Tampoco es muy probable que el piso tenga calefacción, de modo que,
acostumbrados a las casas perfectamente equipadas contra el frío, algunos
alemanes tienen que venir a España para descubrir lo que es pasar frío de
verdad. Eso por no mencionar el hecho de que si en el piso se rompe una tubería
de principios del siglo pasado, en lugar de cambiar toda la instalación para
prevenir problemas futuros, lo más probable es que el dueño sólo mande cambiar
el trocito de tubería roto.
Que no se deje desanimar el lector por esta nutrida
lista de posibles conflictos. Los españoles, sobre todo los del sur, siguen
siendo alegres y vitales, como reza el tópico. Su alegría queda reflejada en la
forma de consumir bebidas alcohólicas. A diferencia de los alemanes, que
tienden a beber de forma más puntual y compulsiva, los españoles beben a todas
horas.
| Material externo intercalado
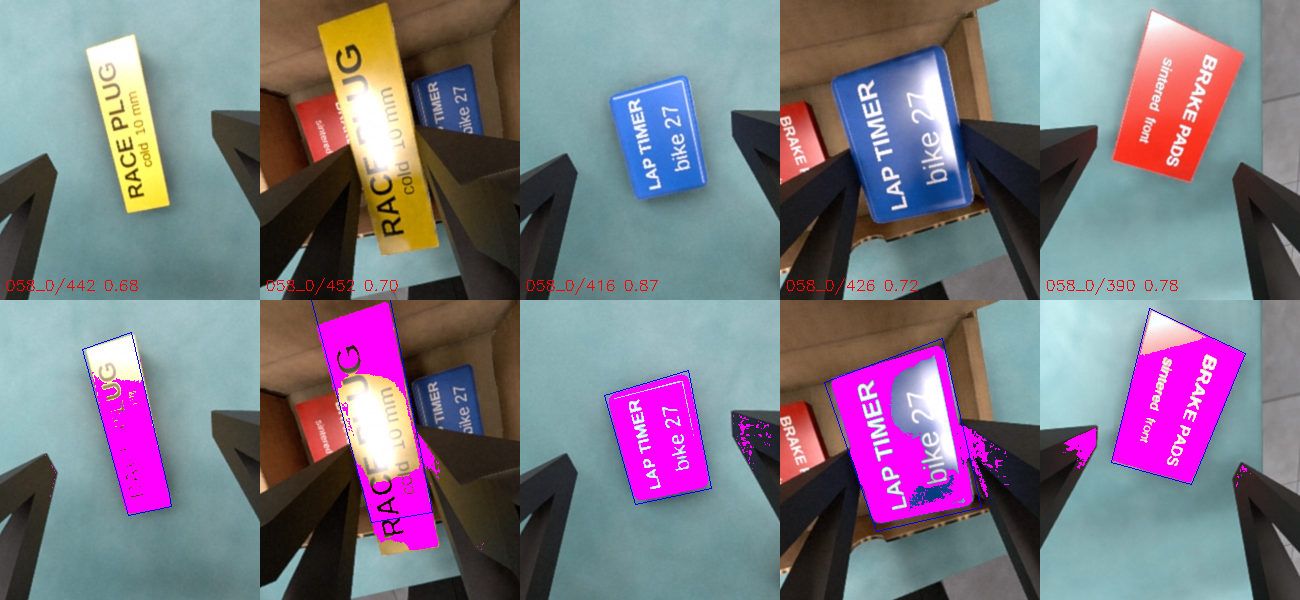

Puede que no se emborrachen, pero beben sin prisas y sin pausas; horas
antes de las comidas, los bares ya están llenos de gente que toma el aperitivo.
Y, por la mañana temprano, los camareros no paran de servir los famosos
carajillos.
Por último, que los lectores acepten un último
consejo: si vienen a España, nunca tomen el sol sin antes haberse untado con un
buen protector solar. De lo contrario, seguirán inspirando miraditas burlonas y
chistes muy españoles sobre los alemanes que se ponen rojos como una gamba.